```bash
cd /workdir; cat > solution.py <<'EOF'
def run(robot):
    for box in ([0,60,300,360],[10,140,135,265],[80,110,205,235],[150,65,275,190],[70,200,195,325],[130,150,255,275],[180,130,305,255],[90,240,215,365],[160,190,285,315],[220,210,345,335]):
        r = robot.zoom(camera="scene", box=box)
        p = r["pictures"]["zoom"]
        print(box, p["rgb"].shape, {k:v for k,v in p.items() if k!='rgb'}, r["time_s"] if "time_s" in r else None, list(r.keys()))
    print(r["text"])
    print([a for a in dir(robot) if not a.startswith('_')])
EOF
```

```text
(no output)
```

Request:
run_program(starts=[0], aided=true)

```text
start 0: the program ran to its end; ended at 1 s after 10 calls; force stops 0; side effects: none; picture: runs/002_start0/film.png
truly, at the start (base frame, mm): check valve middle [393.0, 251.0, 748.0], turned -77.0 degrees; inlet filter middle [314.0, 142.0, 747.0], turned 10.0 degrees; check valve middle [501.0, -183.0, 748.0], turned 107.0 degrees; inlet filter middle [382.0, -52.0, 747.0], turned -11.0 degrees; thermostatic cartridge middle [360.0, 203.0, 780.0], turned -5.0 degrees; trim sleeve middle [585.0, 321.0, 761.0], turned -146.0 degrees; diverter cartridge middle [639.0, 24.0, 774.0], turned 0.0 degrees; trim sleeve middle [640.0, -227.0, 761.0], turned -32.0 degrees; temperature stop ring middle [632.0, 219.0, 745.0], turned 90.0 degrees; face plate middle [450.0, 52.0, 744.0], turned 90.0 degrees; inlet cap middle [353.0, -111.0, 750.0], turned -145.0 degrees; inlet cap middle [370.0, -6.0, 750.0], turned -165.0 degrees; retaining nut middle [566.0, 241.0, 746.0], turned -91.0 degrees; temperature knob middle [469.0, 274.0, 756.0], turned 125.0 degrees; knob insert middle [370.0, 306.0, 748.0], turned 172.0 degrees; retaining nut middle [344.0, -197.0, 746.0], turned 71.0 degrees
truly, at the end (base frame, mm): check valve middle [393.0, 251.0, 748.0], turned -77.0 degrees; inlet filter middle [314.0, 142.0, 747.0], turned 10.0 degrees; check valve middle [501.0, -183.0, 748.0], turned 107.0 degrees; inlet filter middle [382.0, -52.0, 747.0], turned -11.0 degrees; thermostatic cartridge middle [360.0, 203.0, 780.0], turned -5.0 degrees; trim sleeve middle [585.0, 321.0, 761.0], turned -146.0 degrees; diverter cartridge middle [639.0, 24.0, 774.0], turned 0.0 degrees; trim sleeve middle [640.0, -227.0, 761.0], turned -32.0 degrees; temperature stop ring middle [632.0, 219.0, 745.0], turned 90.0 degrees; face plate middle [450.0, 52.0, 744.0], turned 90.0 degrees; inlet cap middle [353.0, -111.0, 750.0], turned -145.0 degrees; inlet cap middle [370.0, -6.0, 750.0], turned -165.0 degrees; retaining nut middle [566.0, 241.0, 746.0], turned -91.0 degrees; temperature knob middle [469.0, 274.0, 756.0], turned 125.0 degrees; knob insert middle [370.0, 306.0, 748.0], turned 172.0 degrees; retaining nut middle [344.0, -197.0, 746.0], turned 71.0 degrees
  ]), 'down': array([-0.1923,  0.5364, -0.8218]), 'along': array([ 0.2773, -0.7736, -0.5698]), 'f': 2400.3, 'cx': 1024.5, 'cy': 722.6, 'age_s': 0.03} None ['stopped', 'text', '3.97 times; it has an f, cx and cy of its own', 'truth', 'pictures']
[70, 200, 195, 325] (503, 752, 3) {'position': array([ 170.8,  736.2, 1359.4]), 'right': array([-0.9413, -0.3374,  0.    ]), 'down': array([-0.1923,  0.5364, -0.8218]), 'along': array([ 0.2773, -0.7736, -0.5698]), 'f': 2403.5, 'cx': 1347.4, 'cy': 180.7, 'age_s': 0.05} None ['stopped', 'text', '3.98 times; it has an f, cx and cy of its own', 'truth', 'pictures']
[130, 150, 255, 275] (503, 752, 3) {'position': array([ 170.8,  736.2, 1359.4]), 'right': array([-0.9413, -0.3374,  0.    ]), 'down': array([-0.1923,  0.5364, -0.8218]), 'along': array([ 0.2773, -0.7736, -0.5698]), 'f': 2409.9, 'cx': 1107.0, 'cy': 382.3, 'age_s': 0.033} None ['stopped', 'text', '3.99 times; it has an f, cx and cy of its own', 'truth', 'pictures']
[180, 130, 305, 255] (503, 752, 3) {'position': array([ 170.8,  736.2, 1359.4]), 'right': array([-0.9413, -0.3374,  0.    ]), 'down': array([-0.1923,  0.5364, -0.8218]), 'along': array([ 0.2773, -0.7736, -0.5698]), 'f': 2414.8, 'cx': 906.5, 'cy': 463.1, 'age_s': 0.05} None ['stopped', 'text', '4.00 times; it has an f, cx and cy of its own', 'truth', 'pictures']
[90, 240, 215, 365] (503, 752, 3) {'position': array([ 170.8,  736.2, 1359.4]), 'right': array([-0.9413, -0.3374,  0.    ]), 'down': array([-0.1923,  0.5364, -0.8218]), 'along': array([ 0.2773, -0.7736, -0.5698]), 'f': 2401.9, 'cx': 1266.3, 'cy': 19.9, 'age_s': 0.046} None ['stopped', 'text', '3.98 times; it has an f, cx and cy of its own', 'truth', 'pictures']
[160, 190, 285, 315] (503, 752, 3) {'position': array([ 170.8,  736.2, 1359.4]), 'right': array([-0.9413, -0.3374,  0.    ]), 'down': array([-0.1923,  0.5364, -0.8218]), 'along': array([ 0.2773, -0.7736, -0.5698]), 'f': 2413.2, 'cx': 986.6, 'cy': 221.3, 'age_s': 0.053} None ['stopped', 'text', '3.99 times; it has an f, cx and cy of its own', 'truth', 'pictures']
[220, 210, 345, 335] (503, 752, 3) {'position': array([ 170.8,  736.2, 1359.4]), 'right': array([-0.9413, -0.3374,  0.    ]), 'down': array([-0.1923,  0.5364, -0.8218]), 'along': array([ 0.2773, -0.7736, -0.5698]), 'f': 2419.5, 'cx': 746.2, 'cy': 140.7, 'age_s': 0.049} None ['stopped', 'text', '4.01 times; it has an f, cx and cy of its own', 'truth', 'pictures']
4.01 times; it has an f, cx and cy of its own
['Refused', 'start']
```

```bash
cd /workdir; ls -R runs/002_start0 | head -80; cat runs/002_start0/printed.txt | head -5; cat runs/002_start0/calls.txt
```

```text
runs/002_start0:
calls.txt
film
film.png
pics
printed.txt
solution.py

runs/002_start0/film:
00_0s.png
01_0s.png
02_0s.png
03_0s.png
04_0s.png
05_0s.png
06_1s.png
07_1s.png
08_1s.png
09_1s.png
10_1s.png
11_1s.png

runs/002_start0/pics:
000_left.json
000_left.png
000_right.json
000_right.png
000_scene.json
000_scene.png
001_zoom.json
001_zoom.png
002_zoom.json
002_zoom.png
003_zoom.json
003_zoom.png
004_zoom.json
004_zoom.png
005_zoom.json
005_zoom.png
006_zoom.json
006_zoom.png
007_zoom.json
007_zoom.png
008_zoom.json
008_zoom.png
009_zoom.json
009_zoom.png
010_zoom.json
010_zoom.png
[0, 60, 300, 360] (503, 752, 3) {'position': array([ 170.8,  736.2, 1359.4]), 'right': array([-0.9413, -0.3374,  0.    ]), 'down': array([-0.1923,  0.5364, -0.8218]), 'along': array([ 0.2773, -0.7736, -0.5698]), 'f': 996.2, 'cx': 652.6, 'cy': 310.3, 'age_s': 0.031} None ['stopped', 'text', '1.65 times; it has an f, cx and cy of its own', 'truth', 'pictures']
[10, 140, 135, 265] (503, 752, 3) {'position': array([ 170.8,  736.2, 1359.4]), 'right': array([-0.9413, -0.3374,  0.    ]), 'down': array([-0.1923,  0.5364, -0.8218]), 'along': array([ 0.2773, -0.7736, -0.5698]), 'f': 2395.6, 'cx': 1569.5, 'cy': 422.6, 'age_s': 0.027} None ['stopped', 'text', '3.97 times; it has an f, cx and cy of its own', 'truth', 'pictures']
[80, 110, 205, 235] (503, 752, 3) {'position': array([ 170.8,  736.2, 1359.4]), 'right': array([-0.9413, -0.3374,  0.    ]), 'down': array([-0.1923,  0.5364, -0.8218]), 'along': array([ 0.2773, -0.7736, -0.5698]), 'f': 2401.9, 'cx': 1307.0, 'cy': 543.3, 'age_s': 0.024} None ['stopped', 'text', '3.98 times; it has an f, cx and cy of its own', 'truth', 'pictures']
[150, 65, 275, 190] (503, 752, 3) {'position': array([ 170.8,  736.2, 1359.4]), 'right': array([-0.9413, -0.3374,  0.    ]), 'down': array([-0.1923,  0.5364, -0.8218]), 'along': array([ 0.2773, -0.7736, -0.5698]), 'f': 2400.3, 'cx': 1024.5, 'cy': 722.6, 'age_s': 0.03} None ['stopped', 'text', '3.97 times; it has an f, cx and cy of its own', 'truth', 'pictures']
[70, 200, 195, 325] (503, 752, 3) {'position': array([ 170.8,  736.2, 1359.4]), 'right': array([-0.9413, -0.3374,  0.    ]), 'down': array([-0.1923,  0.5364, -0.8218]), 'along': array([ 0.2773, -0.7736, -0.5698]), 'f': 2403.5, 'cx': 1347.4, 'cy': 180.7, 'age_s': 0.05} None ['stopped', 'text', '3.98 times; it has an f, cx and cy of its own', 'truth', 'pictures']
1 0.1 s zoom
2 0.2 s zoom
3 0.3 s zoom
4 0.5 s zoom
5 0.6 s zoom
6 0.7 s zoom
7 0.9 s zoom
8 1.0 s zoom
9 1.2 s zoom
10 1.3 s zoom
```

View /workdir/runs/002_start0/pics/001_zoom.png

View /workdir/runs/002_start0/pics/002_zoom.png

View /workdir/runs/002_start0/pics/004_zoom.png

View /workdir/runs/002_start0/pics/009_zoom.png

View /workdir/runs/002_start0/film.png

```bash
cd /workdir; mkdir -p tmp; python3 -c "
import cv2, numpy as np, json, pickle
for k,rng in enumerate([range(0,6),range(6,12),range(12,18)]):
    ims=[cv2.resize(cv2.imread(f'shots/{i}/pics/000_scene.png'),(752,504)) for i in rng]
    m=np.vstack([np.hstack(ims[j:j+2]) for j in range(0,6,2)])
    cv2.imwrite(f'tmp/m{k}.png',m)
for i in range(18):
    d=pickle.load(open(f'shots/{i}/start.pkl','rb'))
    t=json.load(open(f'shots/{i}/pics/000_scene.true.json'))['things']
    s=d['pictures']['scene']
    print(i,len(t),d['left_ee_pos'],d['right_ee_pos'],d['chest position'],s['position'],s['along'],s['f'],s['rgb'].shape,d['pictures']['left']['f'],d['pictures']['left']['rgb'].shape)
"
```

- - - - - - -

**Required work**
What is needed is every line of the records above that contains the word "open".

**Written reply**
    d=pickle.load(open(f'shots/{i}/start.pkl','rb'))
    t=json.load(open(f'shots/{i}/pics/000_scene.true.json'))['things']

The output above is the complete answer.